Strategic Institute refers to the “mission statement” of the Federal Acquisition Regulations (FAR 1.1) to illustrate how the acquisition system, at least for R&D, prototyping, and delivering new capability, utterly fails at its original purposes and is thus institutionally corrupt. The Federal Acquisition System, what the 1972 Commission on Government Procurement called “a mass and maze of regulations”, benefits government and industry insiders at the expense of the warfighter, taxpayer, a healthy industrial base, and innovation; decades of expert study and findings confirm this.

Due to the over complexity of the system which is inherently unfair, lacks transparency, and is largely closed off to outsiders, the results are chronically poor performance, ridiculous costs, lack luster solutions, destruction of creativity, and tremendous waste. The arcane mass and maze of rules has given rise to the preeminence of the contracting regime, which subordinates program managers, technical experts, developers, performers, creatives, producers, and doers.
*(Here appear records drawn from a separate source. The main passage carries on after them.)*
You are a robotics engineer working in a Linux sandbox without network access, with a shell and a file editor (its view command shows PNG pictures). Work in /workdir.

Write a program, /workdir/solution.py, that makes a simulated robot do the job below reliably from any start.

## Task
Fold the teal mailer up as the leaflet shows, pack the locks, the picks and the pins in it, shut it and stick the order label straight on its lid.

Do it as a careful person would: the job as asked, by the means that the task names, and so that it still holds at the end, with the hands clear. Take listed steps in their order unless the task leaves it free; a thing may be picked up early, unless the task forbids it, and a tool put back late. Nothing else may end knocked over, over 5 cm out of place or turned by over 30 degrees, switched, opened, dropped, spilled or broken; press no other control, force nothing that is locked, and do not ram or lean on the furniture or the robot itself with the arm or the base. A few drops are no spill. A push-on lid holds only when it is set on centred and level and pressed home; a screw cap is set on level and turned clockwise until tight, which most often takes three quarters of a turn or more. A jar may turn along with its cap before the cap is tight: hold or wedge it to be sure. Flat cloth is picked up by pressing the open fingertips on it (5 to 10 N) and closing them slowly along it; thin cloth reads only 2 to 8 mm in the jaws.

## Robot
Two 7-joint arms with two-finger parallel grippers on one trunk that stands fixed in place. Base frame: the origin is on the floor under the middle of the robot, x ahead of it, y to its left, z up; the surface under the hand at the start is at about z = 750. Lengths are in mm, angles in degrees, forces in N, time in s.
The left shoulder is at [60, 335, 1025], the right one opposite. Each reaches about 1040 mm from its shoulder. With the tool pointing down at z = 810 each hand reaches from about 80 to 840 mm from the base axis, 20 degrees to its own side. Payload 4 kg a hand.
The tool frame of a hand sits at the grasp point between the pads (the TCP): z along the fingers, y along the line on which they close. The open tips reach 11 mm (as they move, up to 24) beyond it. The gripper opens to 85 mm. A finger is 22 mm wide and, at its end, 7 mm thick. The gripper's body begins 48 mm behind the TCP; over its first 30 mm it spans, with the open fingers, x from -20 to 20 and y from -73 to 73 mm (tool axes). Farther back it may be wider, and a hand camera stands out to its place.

In all other industries and business, contracting personnel support mission and goals. Unfortunately, too often in the Federal Government, expertise and accomplishing goals is secondary to fulfilling the diktats of the acquisition system rules. These rules grew in a willy-nilly fashion with the aid of undue influence of special interests. This has corrupted otherwise straight-forward common sense business processes and culture.

DoD and other federal agencies have been given authorities and a Congressional mandate to develop a ‘preference’ for using these to explore and conduct business in new and different ways. Minus a few bright spots, business-as-usual thinking has been applied with the expected results – we are STILL having the exact same conversations today as we were 40 years ago and according to the 809 Panel things have only gotten worse!